Eloisa seems to be antithetical to Addison’s “man of polite imagination,” the man who, though in a dungeon, “is capable of entertaining himself with scenes and landscapes more beautiful than any that can be found in the whole compass of nature” (481). While the memories of Abelard to which Eloisa’s mind inevitably returns are also more inviting than the convent walls which surround her, they consume her thoughts entirely, affecting her every moment and every prayer. Addison would surely condemn Eloisa’s imagination for its sensuality; her fancies are based on sexual feelings instead of beautiful sights of the natural world. This distraught nun’s mind might be an example of those whom Addison decries as besieged by vulgar and untamed imaginations. Her bedtime fantasies are far from those which Addison would present as “idle and innocent” due to their erotic nature (482). It is clear that Eloisa is herself unable to unite her sexualized love for Abelard and her devotion to God for the entirety of the poem, unable to “distinguish penitence from love” (194).

The goal of each writer differs greatly. Addison’s intention is to promote self-improvement in society. The “polite imagination”, Addison believes, can be used to illuminate a “multitude of charms” in one’s surroundings (482). Addison’s moralistic bent is clear­––he wants to encourage his readers touse their imagination, but to do so by reining in wild, uncontrolled thoughts. Addison has not written a provoking narrative but an argumentative essay that presents the imagination as a form of pleasure that all can partake in. Pope’s work, in contrast, examines a mind in turmoil following a traumatic event. Eloisa’s addictive fantasy is a result of the conflict between the pleasant memories of Abelard’s love and the oppressive reality of their separation. Whereas Addison’s essay is a more clinical analysis of the imagination, Pope’s poem takes us inside the afflicted mind of Eloisa. This may explain why Pope leaves the moral question of whether the imagination is good because natural or dangerous because untamed unanswered. Unlike Addison, Pope allows his own opinion on the matter to remain unclear, surrendering the moral conclusion to the reader.

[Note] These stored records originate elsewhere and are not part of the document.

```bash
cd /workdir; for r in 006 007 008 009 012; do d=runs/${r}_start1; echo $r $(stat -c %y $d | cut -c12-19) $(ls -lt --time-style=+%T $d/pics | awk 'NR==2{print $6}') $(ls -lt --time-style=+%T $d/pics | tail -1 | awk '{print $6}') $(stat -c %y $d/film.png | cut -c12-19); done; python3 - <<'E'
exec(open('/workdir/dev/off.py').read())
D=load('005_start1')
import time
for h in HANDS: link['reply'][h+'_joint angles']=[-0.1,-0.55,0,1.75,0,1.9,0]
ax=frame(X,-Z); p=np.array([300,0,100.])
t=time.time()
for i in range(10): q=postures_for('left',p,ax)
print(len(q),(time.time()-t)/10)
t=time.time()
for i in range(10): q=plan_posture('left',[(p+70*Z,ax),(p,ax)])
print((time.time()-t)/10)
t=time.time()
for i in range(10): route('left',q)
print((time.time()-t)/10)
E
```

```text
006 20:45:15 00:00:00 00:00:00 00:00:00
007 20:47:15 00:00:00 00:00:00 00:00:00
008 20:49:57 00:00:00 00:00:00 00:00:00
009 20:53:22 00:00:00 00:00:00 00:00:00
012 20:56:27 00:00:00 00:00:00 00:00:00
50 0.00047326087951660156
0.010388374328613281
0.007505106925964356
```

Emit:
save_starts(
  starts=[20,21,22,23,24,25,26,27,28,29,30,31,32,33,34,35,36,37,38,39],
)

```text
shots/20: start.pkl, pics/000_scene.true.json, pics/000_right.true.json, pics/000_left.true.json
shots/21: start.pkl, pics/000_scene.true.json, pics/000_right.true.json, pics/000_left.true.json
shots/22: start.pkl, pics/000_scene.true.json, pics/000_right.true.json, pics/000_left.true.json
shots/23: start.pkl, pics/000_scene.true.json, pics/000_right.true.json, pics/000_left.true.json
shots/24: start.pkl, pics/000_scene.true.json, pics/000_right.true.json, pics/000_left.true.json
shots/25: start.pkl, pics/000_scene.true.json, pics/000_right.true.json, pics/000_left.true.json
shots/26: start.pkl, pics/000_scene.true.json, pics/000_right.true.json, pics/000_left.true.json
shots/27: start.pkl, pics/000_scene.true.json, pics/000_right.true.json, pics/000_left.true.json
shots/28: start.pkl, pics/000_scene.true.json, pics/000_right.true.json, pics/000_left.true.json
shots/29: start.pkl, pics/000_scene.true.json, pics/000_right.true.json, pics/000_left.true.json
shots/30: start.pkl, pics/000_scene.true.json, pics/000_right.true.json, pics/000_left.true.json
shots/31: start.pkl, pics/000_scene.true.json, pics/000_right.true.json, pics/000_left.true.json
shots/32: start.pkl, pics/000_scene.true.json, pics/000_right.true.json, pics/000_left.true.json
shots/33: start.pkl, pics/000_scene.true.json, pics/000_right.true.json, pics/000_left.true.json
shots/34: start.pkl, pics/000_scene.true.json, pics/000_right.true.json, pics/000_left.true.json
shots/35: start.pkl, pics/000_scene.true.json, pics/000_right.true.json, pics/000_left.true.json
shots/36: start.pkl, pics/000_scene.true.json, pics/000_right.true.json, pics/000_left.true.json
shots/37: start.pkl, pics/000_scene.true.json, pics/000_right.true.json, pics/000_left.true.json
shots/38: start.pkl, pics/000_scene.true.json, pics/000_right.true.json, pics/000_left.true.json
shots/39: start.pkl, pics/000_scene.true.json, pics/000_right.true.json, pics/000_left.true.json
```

            Addison presents the imagination as an “innocent” means of self-improvement when correctly used and a “criminal” hindrance to virtue when used without restraint (482). Pope explores an imagination devoid of control and refinement, torn between religious devotion and human love. Addison’s essay is ultimately a rejection of nature before it takes hold, whereas Pope’s poem delves into a nature that has already transgressed beyond control into obsession.